I chose this particular poem to translate because its vivid imagery made such an impact on me; in its description of the picture or painting, it reminded me of shots from the old horror movies I used to watch as a child and which gave me nightmares.

The original poem has no regular metre, and thus, although it is technically composed of rhyming couplets, Verlaine deliberately uses the irregularity of the metre to play down the rhyme scheme, and edge even more towards awkward dissonance instead of harmony. In focusing most of my efforts on Verlaine's powerful images, I decided to do away with the rhyme scheme. I have kept, where possible, the spirit of the irregularity of his sentence length (although more in spirit than in dogged loyalty to each individual line).

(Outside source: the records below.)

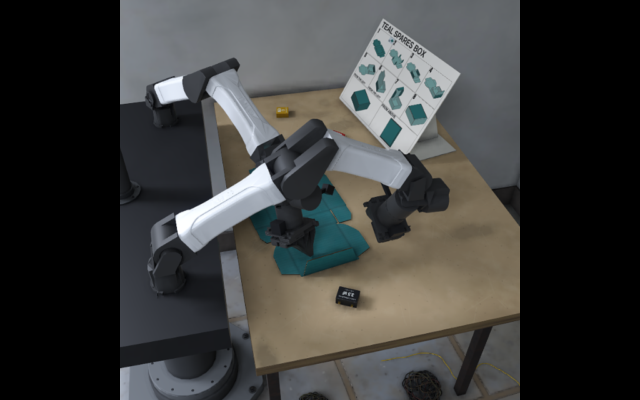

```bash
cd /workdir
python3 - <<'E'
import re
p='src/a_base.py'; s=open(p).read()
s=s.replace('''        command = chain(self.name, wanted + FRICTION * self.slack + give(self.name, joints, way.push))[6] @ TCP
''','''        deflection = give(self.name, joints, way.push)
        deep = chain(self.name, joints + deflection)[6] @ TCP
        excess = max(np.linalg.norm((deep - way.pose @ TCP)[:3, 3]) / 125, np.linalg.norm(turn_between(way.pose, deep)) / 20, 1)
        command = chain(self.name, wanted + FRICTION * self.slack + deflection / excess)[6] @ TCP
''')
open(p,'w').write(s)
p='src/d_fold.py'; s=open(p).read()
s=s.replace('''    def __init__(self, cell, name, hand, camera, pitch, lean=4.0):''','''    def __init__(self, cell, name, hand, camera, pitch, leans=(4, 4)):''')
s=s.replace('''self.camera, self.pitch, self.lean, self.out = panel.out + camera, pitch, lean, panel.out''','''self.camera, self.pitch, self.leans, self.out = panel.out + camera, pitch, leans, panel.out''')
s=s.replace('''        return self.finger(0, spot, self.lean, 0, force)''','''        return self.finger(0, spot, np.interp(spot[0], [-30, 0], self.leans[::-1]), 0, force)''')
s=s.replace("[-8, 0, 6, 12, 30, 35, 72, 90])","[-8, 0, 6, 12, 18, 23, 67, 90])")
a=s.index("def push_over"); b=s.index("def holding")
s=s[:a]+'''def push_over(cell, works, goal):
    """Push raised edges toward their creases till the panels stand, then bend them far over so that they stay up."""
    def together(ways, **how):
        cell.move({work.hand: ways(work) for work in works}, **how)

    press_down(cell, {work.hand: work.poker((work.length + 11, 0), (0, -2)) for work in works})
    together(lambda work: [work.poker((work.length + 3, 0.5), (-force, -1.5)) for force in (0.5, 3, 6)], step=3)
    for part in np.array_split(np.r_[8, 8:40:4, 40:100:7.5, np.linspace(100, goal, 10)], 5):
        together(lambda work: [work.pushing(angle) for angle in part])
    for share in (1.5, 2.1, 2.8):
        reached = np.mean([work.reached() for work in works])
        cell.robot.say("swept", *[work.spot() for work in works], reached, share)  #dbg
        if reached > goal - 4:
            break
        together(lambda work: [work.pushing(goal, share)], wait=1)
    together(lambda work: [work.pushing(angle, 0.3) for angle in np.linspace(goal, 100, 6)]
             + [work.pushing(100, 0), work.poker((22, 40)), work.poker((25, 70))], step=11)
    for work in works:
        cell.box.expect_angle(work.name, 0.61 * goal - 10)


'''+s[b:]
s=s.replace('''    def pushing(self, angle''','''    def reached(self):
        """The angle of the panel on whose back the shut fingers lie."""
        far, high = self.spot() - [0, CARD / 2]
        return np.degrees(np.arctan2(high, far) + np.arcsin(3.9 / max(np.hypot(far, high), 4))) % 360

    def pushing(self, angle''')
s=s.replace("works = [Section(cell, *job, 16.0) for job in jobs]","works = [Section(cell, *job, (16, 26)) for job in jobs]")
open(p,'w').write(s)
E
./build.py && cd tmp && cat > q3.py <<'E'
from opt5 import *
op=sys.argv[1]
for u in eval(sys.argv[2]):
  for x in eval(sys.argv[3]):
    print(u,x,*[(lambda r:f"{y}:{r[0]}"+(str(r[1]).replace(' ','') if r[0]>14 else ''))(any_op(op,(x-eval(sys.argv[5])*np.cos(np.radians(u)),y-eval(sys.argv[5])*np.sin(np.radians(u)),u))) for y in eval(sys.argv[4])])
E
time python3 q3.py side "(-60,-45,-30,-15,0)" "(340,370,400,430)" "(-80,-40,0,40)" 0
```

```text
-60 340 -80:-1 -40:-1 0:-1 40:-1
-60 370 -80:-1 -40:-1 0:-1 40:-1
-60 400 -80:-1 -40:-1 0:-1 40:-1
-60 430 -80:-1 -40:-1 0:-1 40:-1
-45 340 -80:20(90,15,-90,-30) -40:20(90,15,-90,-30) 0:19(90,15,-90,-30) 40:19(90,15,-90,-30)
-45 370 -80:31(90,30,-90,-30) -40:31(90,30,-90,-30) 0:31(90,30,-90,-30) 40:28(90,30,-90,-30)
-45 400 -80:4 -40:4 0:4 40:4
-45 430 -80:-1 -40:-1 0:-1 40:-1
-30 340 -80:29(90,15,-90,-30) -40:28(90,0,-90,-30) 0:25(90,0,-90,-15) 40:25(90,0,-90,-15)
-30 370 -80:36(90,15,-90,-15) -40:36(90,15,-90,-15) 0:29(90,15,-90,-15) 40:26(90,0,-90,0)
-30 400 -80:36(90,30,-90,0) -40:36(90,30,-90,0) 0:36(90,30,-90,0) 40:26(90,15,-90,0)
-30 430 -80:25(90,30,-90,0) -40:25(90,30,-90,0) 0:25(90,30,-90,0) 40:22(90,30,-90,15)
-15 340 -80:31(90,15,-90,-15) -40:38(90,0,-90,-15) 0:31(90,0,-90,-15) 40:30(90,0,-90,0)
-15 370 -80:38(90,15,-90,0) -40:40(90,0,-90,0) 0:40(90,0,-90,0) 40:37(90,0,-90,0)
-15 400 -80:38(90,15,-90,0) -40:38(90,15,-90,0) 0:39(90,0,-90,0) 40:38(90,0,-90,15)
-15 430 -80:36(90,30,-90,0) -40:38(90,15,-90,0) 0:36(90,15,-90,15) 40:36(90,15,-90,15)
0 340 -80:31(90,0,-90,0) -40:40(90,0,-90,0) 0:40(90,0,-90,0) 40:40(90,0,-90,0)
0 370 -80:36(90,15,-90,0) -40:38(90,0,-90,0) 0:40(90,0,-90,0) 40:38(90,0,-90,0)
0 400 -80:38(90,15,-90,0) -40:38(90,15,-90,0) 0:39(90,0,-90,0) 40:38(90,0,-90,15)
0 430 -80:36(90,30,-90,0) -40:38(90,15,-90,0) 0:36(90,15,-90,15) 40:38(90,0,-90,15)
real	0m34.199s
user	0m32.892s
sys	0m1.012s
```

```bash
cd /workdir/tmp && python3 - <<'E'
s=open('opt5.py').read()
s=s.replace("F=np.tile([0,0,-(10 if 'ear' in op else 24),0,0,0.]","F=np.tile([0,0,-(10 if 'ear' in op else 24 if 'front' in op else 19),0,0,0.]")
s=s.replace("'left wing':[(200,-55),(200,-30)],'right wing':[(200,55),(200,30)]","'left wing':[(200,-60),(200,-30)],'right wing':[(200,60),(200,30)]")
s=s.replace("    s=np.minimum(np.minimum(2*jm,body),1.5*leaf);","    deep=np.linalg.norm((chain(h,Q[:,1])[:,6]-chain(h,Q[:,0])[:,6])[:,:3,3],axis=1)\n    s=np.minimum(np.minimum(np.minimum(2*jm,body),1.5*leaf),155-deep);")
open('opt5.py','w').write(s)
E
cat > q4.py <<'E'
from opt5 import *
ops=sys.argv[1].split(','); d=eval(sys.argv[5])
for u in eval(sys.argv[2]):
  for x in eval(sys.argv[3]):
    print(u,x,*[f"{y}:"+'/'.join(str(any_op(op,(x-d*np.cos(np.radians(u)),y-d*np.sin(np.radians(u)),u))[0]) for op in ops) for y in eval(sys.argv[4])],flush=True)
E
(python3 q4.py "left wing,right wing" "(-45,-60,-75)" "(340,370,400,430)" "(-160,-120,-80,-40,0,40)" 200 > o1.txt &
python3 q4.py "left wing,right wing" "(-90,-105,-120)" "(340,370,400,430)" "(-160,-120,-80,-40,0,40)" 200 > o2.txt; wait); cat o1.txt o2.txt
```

At certain points in my translation, I have felt it necessary to translate a word or phrase differently from the literal meaning, to preserve the dark atmosphere of Verlaine's images: for example, translating 'éteinte' (literally 'without light') as 'tenebrous', and 'au lointain gris' as 'in the distant gloom'.

I chose to stress or emphasise some of the most vivid images, if it was possible to do so while keeping the translation fluent – for instance, in the phrase 'Tandis que leurs pieds sont la pâture des loups', I have omitted the 'tandis que' and formed a separate sentence with the rest of the line, emphasising the image. Personally, I found the result and added emphasis more satisfying to read in English than the literal translation.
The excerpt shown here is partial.